The silicon-based computer chips that power our modern devices require vast amounts of energy to operate. Despite ever-improving computing efficiency, information technology is projected to consume around 25% of all primary energy produced by 2030. Researchers in the microelectronics and materials sciences communities are seeking ways to sustainably manage the global need for computing power. Non-silicon materials with enticing properties for memory and logic devices exist; but their common bulk form still requires large voltages to manipulate, making them incompatible with modern electronics. Designing thin-film alternatives that not only perform well at low operating voltages but can also be packed into microelectronic devices remains a challenge. The holy grail for reducing this digital demand is to develop microelectronics that operate at much lower voltages, which would require less energy and is a primary goal of efforts to move beyond today’s state-of-the-art CMOS (complementary metal-oxide semiconductor) devices.

Now in a new paper published in Nature Materials, a team of researchers at Lawrence Berkeley National Laboratory and UC Berkeley led by Professor Lane Martin have identified one energy-efficient route by synthesizing a thin-layer version of a well-known material whose properties are exactly what’s needed for next-generation devices. First discovered more than 80 years ago, barium titanate (BaTiO3) found use in various capacitors for electronic circuits, ultrasonic generators, transducers, and even sonar.

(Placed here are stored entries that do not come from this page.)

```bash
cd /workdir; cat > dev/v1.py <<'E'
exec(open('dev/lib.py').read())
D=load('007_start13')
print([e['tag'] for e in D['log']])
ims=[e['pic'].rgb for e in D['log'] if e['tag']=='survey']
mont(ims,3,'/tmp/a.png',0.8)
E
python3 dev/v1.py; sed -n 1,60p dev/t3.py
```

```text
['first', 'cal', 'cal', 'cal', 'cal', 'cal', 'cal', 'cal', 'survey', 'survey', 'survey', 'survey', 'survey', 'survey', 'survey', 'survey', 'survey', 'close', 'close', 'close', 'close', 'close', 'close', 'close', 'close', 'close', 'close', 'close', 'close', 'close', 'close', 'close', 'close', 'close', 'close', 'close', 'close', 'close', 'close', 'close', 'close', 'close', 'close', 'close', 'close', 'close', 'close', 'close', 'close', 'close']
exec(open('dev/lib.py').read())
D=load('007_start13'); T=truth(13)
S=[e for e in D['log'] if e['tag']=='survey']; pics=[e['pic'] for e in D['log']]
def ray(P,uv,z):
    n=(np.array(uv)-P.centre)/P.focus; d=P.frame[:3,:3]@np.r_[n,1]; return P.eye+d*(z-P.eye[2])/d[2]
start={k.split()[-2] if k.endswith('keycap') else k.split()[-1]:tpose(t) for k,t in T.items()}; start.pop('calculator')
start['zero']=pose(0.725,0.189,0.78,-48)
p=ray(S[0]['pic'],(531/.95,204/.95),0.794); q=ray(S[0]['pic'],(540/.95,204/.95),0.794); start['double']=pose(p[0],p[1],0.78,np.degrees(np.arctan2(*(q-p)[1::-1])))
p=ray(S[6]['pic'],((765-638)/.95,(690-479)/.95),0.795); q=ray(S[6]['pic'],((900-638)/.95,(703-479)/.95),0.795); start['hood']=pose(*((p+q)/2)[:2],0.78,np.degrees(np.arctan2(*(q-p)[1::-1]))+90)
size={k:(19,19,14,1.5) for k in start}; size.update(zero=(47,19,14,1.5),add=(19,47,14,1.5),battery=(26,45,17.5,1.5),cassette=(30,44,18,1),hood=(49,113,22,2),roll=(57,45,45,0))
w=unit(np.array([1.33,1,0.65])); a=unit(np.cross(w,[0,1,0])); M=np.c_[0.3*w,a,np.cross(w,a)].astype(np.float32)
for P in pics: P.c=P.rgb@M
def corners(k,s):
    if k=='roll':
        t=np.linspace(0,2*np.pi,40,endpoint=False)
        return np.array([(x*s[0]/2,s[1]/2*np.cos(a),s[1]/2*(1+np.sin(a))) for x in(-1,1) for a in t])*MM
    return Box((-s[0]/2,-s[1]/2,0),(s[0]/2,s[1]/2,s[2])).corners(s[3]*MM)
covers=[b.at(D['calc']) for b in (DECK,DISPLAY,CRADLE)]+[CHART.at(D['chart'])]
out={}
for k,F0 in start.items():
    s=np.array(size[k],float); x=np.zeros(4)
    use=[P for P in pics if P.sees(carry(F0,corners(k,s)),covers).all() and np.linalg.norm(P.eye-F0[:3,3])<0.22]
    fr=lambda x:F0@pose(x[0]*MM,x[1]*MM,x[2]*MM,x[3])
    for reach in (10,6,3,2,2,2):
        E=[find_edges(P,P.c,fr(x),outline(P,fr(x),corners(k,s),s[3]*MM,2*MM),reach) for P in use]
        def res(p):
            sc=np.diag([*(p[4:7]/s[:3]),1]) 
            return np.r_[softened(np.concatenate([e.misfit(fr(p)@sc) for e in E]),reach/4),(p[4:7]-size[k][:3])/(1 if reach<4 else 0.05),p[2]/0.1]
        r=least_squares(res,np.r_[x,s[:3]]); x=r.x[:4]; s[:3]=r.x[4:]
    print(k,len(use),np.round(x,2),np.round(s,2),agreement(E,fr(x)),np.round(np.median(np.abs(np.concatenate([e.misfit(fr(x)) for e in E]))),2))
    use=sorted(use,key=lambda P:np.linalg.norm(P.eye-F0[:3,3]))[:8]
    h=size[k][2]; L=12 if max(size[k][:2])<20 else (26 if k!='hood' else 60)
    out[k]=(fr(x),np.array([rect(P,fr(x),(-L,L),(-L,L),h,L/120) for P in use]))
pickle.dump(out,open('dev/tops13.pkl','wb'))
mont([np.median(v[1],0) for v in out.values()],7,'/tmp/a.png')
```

Crystals of the material respond quickly to a small electric field, flip-flopping the orientation of the charged atoms that make up the material in a reversible but permanent manner even if the applied field is removed. This provides a way to switch between the proverbial “0” and “1” states in logic and memory storage devices but still requires voltages larger than 1,000 millivolts (mV) for doing so.

Seeking to harness these properties for use in microchips, research team developed a pathway for creating films of BaTiO3 just 25 nanometers thin less than a thousandth of a human hair’s width whose orientation of charged atoms, or polarization, switches as quickly and efficiently as in the bulk version. Although,  BaTiO3 it was possible previously to make thin films of this material. But until now, nobody could make a film that could get close to the structure or performance that could be achieved in bulk.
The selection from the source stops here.